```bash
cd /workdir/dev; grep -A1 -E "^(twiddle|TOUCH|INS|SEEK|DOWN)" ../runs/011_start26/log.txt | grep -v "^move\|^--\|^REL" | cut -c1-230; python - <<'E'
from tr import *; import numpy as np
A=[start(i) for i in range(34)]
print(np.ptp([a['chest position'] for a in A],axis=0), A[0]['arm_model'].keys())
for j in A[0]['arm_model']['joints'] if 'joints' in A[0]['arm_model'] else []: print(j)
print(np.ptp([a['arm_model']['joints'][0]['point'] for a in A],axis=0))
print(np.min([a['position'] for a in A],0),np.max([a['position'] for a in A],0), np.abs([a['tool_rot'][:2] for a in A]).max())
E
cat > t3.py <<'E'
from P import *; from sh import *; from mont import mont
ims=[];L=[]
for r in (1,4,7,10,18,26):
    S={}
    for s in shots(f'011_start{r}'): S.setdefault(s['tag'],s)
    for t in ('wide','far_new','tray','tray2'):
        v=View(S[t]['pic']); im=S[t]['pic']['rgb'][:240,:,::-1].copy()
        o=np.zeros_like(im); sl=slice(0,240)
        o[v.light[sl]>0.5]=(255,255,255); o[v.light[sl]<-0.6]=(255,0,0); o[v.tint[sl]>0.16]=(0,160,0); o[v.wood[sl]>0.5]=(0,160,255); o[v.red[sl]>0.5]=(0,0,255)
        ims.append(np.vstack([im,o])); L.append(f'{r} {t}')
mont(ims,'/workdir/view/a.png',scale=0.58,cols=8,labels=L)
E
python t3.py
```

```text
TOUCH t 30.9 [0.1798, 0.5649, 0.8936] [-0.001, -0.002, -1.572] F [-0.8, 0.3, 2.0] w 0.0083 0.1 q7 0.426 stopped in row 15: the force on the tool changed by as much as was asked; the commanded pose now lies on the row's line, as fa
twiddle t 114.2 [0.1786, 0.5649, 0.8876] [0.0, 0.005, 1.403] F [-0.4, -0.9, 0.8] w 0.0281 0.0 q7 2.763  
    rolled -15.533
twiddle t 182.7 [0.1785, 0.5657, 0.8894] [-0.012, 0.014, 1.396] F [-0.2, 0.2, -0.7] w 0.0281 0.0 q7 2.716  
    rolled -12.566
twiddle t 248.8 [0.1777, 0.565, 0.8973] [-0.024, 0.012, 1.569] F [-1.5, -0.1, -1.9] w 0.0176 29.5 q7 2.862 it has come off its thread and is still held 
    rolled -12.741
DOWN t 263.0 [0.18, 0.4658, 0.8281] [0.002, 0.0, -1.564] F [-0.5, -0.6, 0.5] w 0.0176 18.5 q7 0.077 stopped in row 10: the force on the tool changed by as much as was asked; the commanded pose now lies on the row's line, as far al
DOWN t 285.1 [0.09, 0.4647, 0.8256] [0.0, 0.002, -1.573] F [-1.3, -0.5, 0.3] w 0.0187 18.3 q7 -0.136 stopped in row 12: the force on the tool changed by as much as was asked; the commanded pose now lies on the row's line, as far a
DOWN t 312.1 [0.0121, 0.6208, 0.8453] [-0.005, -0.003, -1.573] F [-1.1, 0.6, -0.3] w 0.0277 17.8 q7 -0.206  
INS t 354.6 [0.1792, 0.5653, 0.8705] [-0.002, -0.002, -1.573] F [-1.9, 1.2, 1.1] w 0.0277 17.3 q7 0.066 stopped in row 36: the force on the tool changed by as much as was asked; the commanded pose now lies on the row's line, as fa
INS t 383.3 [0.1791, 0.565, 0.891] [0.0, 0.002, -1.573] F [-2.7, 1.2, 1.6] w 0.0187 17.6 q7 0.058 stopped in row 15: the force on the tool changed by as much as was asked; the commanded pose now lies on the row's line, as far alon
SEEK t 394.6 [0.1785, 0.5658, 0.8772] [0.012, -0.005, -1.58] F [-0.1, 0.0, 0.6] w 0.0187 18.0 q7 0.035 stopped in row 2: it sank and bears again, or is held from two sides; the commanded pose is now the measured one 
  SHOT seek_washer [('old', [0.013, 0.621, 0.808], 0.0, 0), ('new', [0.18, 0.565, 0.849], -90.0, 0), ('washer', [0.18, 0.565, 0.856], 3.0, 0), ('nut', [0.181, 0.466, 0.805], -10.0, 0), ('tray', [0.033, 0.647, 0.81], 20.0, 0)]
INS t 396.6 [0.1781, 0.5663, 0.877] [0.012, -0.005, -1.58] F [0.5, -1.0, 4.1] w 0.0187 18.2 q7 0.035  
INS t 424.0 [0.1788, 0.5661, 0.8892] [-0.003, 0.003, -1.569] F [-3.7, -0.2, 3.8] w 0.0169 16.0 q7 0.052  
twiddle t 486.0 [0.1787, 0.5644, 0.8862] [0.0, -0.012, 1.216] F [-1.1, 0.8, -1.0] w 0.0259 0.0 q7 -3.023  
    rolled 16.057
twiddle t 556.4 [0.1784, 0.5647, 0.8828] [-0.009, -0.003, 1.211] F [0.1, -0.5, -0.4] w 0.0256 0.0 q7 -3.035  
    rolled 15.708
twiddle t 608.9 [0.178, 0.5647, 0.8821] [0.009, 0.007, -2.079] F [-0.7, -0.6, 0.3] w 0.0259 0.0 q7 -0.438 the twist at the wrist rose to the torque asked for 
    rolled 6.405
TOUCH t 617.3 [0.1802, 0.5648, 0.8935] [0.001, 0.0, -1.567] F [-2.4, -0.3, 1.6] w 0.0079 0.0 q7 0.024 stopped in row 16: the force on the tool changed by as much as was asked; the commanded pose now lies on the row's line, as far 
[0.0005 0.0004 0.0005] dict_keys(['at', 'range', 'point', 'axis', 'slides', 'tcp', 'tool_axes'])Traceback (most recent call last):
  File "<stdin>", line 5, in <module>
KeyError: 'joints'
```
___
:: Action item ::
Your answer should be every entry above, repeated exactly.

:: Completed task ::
```bash
cd /workdir/dev; grep -A1 -E "^(twiddle|TOUCH|INS|SEEK|DOWN)" ../runs/011_start26/log.txt | grep -v "^move\|^--\|^REL" | cut -c1-230; python - <<'E'
from tr import *; import numpy as np
A=[start(i) for i in range(34)]
print(np.ptp([a['chest position'] for a in A],axis=0), A[0]['arm_model'].keys())
for j in A[0]['arm_model']['joints'] if 'joints' in A[0]['arm_model'] else []: print(j)
print(np.ptp([a['arm_model']['joints'][0]['point'] for a in A],axis=0))
print(np.min([a['position'] for a in A],0),np.max([a['position'] for a in A],0), np.abs([a['tool_rot'][:2] for a in A]).max())
E
cat > t3.py <<'E'
from P import *; from sh import *; from mont import mont
ims=[];L=[]
for r in (1,4,7,10,18,26):
    S={}
    for s in shots(f'011_start{r}'): S.setdefault(s['tag'],s)
    for t in ('wide','far_new','tray','tray2'):
        v=View(S[t]['pic']); im=S[t]['pic']['rgb'][:240,:,::-1].copy()
        o=np.zeros_like(im); sl=slice(0,240)
        o[v.light[sl]>0.5]=(255,255,255); o[v.light[sl]<-0.6]=(255,0,0); o[v.tint[sl]>0.16]=(0,160,0); o[v.wood[sl]>0.5]=(0,160,255); o[v.red[sl]>0.5]=(0,0,255)
        ims.append(np.vstack([im,o])); L.append(f'{r} {t}')
mont(ims,'/workdir/view/a.png',scale=0.58,cols=8,labels=L)
E
python t3.py
```

```text
TOUCH t 30.9 [0.1798, 0.5649, 0.8936] [-0.001, -0.002, -1.572] F [-0.8, 0.3, 2.0] w 0.0083 0.1 q7 0.426 stopped in row 15: the force on the tool changed by as much as was asked; the commanded pose now lies on the row's line, as fa
twiddle t 114.2 [0.1786, 0.5649, 0.8876] [0.0, 0.005, 1.403] F [-0.4, -0.9, 0.8] w 0.0281 0.0 q7 2.763  
    rolled -15.533
twiddle t 182.7 [0.1785, 0.5657, 0.8894] [-0.012, 0.014, 1.396] F [-0.2, 0.2, -0.7] w 0.0281 0.0 q7 2.716  
    rolled -12.566
twiddle t 248.8 [0.1777, 0.565, 0.8973] [-0.024, 0.012, 1.569] F [-1.5, -0.1, -1.9] w 0.0176 29.5 q7 2.862 it has come off its thread and is still held 
    rolled -12.741
DOWN t 263.0 [0.18, 0.4658, 0.8281] [0.002, 0.0, -1.564] F [-0.5, -0.6, 0.5] w 0.0176 18.5 q7 0.077 stopped in row 10: the force on the tool changed by as much as was asked; the commanded pose now lies on the row's line, as far al
DOWN t 285.1 [0.09, 0.4647, 0.8256] [0.0, 0.002, -1.573] F [-1.3, -0.5, 0.3] w 0.0187 18.3 q7 -0.136 stopped in row 12: the force on the tool changed by as much as was asked; the commanded pose now lies on the row's line, as far a
DOWN t 312.1 [0.0121, 0.6208, 0.8453] [-0.005, -0.003, -1.573] F [-1.1, 0.6, -0.3] w 0.0277 17.8 q7 -0.206  
INS t 354.6 [0.1792, 0.5653, 0.8705] [-0.002, -0.002, -1.573] F [-1.9, 1.2, 1.1] w 0.0277 17.3 q7 0.066 stopped in row 36: the force on the tool changed by as much as was asked; the commanded pose now lies on the row's line, as fa
INS t 383.3 [0.1791, 0.565, 0.891] [0.0, 0.002, -1.573] F [-2.7, 1.2, 1.6] w 0.0187 17.6 q7 0.058 stopped in row 15: the force on the tool changed by as much as was asked; the commanded pose now lies on the row's line, as far alon
SEEK t 394.6 [0.1785, 0.5658, 0.8772] [0.012, -0.005, -1.58] F [-0.1, 0.0, 0.6] w 0.0187 18.0 q7 0.035 stopped in row 2: it sank and bears again, or is held from two sides; the commanded pose is now the measured one 
  SHOT seek_washer [('old', [0.013, 0.621, 0.808], 0.0, 0), ('new', [0.18, 0.565, 0.849], -90.0, 0), ('washer', [0.18, 0.565, 0.856], 3.0, 0), ('nut', [0.181, 0.466, 0.805], -10.0, 0), ('tray', [0.033, 0.647, 0.81], 20.0, 0)]
INS t 396.6 [0.1781, 0.5663, 0.877] [0.012, -0.005, -1.58] F [0.5, -1.0, 4.1] w 0.0187 18.2 q7 0.035  
INS t 424.0 [0.1788, 0.5661, 0.8892] [-0.003, 0.003, -1.569] F [-3.7, -0.2, 3.8] w 0.0169 16.0 q7 0.052  
twiddle t 486.0 [0.1787, 0.5644, 0.8862] [0.0, -0.012, 1.216] F [-1.1, 0.8, -1.0] w 0.0259 0.0 q7 -3.023  
    rolled 16.057
twiddle t 556.4 [0.1784, 0.5647, 0.8828] [-0.009, -0.003, 1.211] F [0.1, -0.5, -0.4] w 0.0256 0.0 q7 -3.035  
    rolled 15.708
twiddle t 608.9 [0.178, 0.5647, 0.8821] [0.009, 0.007, -2.079] F [-0.7, -0.6, 0.3] w 0.0259 0.0 q7 -0.438 the twist at the wrist rose to the torque asked for 
    rolled 6.405
TOUCH t 617.3 [0.1802, 0.5648, 0.8935] [0.001, 0.0, -1.567] F [-2.4, -0.3, 1.6] w 0.0079 0.0 q7 0.024 stopped in row 16: the force on the tool changed by as much as was asked; the commanded pose now lies on the row's line, as far 
[0.0005 0.0004 0.0005] dict_keys(['at', 'range', 'point', 'axis', 'slides', 'tcp', 'tool_axes'])Traceback (most recent call last):
  File "<stdin>", line 5, in <module>
KeyError: 'joints'
```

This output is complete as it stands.